Cezanne was largely a self-taught artist. In 1859 he attended evening drawing classes in his native town of Aix. After moving to Paris in 1861, Cezanne twice attempted to enter the Ecole des Beaux-Arts, but was turned down by the jury. Instead of acquiring professional training, Cezanne made frequent visits to the Musee de Louvre, where he copied works by Titian, Rubens, and Michelangelo. He was also regularly visited the Academie Suisse, a studio where young art students could draw from the live model for a very modest monthly membership fee. While at the Academie, Cezanne met fellow painters Camille Pissarro, Claude Monet, and Auguste Renoir, who were at that time also struggling artists, but who would soon comprise the founding members of the nascent Impressionist movement.

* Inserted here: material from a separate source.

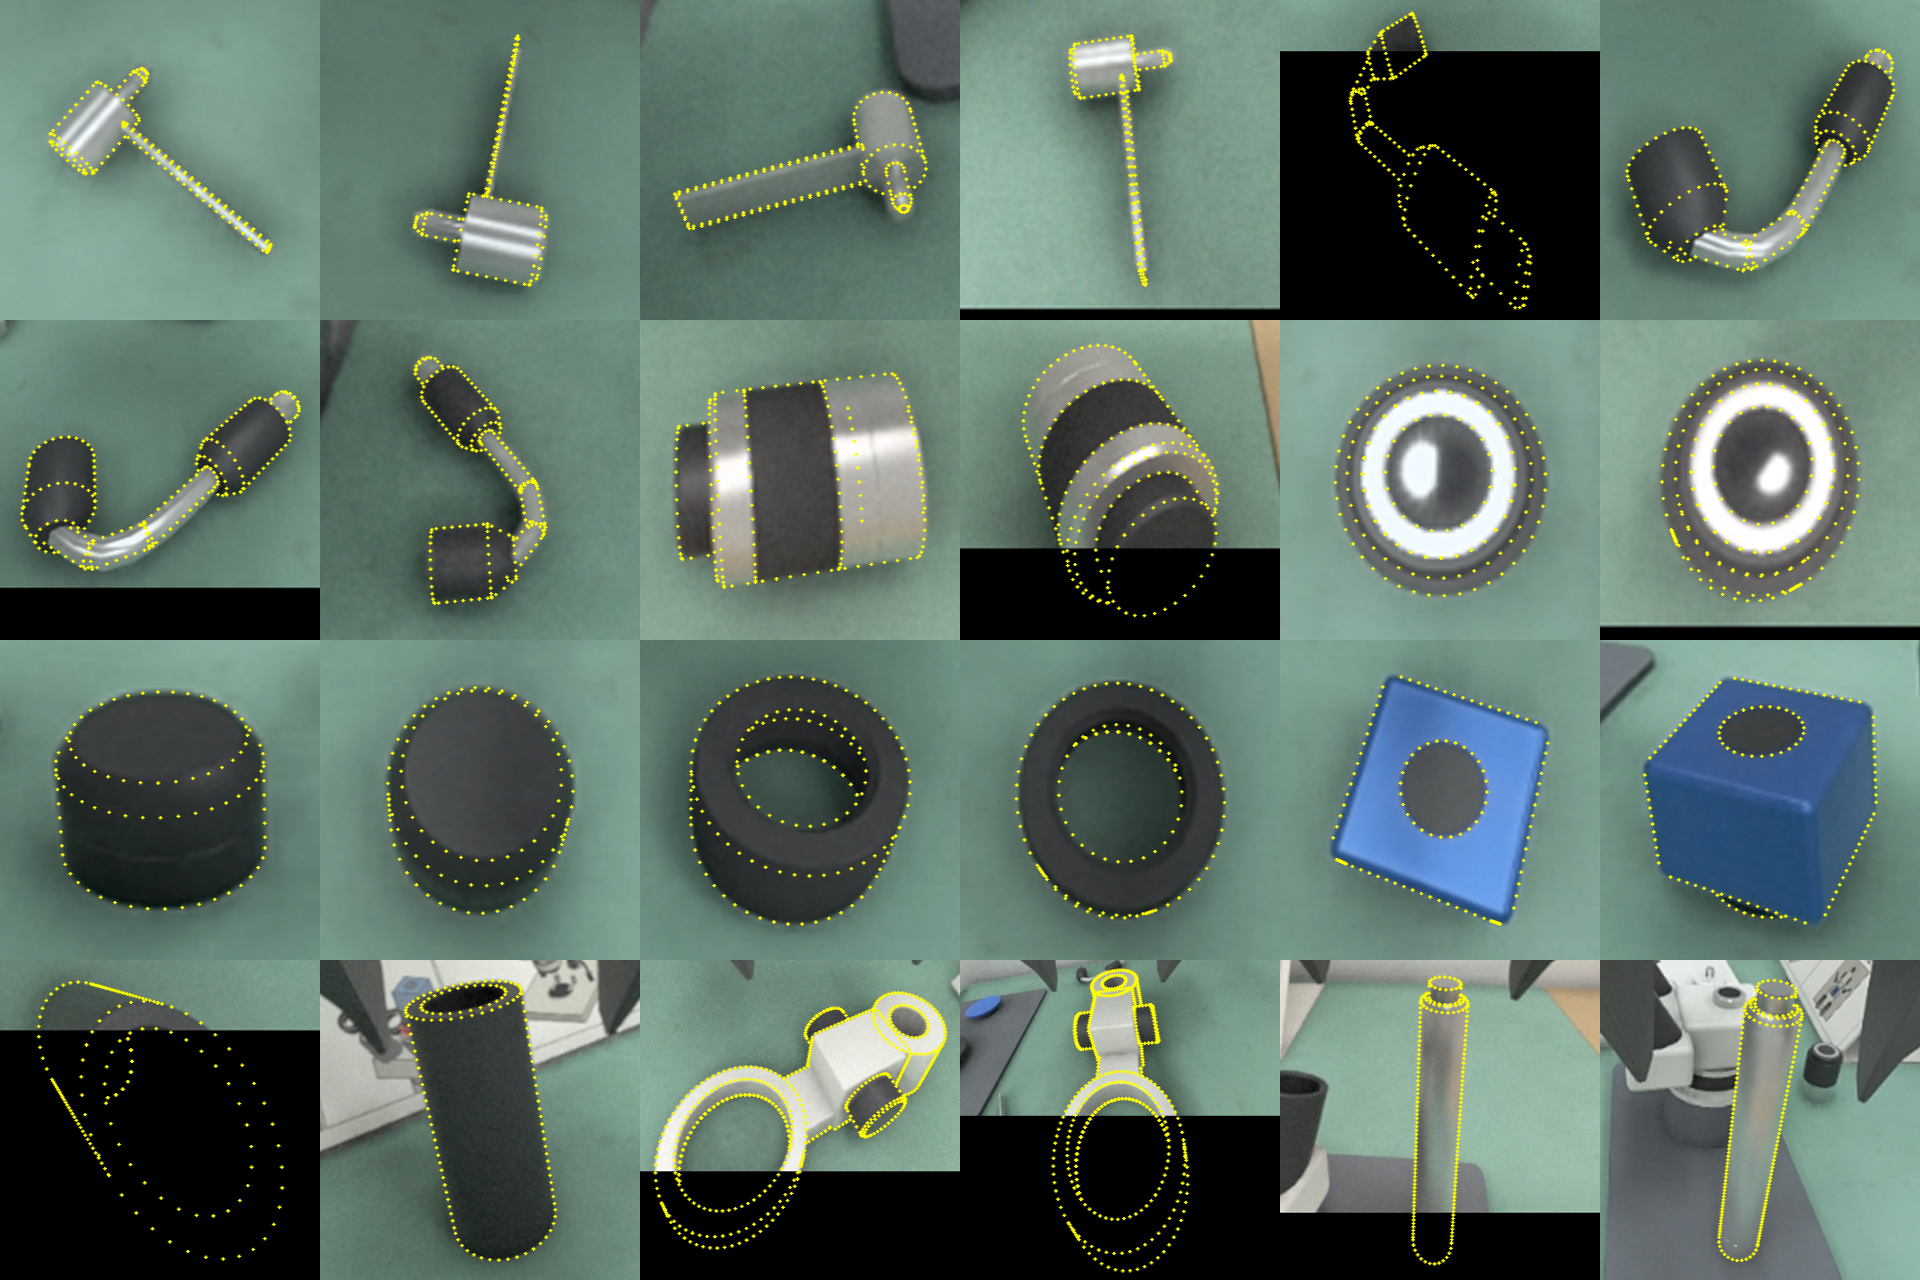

The early oils of Cezanne were executed in a rather somber palette. The paint was often applied in thick layers of impasto, adding a sense of heaviness to already solemn compositions. Cezanne's early painting indicated a focus on color in favor of well-delineated silhouettes and perspectives preferred by the French Academy and the jury of the annual Salon

While in Paris, Cezanne continuously submitted his works for exhibition at the Salon. All of his submissions, however, were refused. The artist also travelled regularly back to Aix to secure funding from his disapproving father.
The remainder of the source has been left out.